Es fehlen spezialisierte Abwehrsysteme, Sensoren und – nicht zuletzt – ein Konzept für die integrierte Verteidigung gegen asymmetrische Angriffe. Fragen der Zuständigkeit erschweren in unserem föderalen Staat die Lage zusätzlich: Für die innere Sicherheit und damit den Schutz kritischer Infrastruktur sind die Polizeien der Länder zuständig. Die Streitkräfte dürfen im Frieden nur im Rahmen der Amtshilfe tätig werden.
Deutschland steht inmitten einer sicherheitspolitischen Zäsur. Die neue Realität erfordert ein radikales Umdenken:
1. Digitale Rüstung statt Panzerromantik: Investitionen müssen in autonome Systeme, Sensorik und elektronische Kampfführung fließen. Die Bedeutung herkömmlicher Waffen und Ausrüstung geht zurück, ohne wird es aber auch nicht gehen. 2. Souveränität durch Technologie: Deutschland und Europa dürfen sich bei Digitalisierung und Verteidigung nicht länger auf Dritte verlassen, es braucht eigene Kompetenzen und Infrastrukturen. Die Bedeutung weitreichender Waffen nimmt weiter zu. 3. Wer im Krieg berechenbar ist, hat schlechte Karten. Das Überraschungsmoment ergibt Möglichkeiten, die dem Unterlegenen in die Karten spielen können. 4. Schutz der Heimat: Moderne Kriege werden nicht nur am Frontverlauf entschieden – sondern in Rechenzentren, Funkfrequenzen und Stromnetzen. Kritische Infrastruktur muss geschützt werden, militärisch wie zivil. 5. Neue Denkweise im Militär: Das moderne Kriegsbild erfordert flachere Hierarchien, agile Kommandeure und technologische Exzellenz. Ohne die gute alte Auftragstaktik ist aber auch der moderne Krieg nicht zu gewinnen.

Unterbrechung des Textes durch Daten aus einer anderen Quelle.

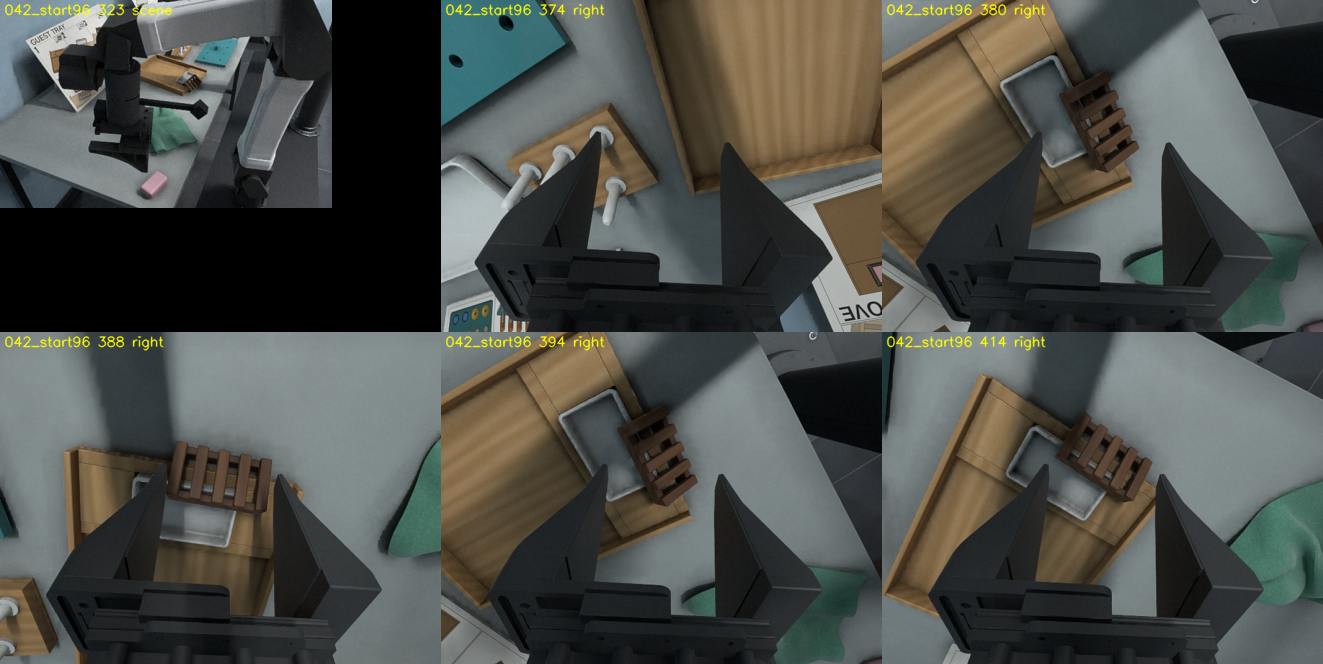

Das Kriegsbild hat sich, wie die Beispiele zeigen, grundlegend gewandelt. Wer sich nicht mit verändert, verliert – technologisch, politisch und sicherheitspolitisch. Deutschland steht mitsamt der Bündnispartner unter dramatischem Zugzwang, will es auch in Zukunft handlungsfähig, verteidigungsbereit und souverän bleiben.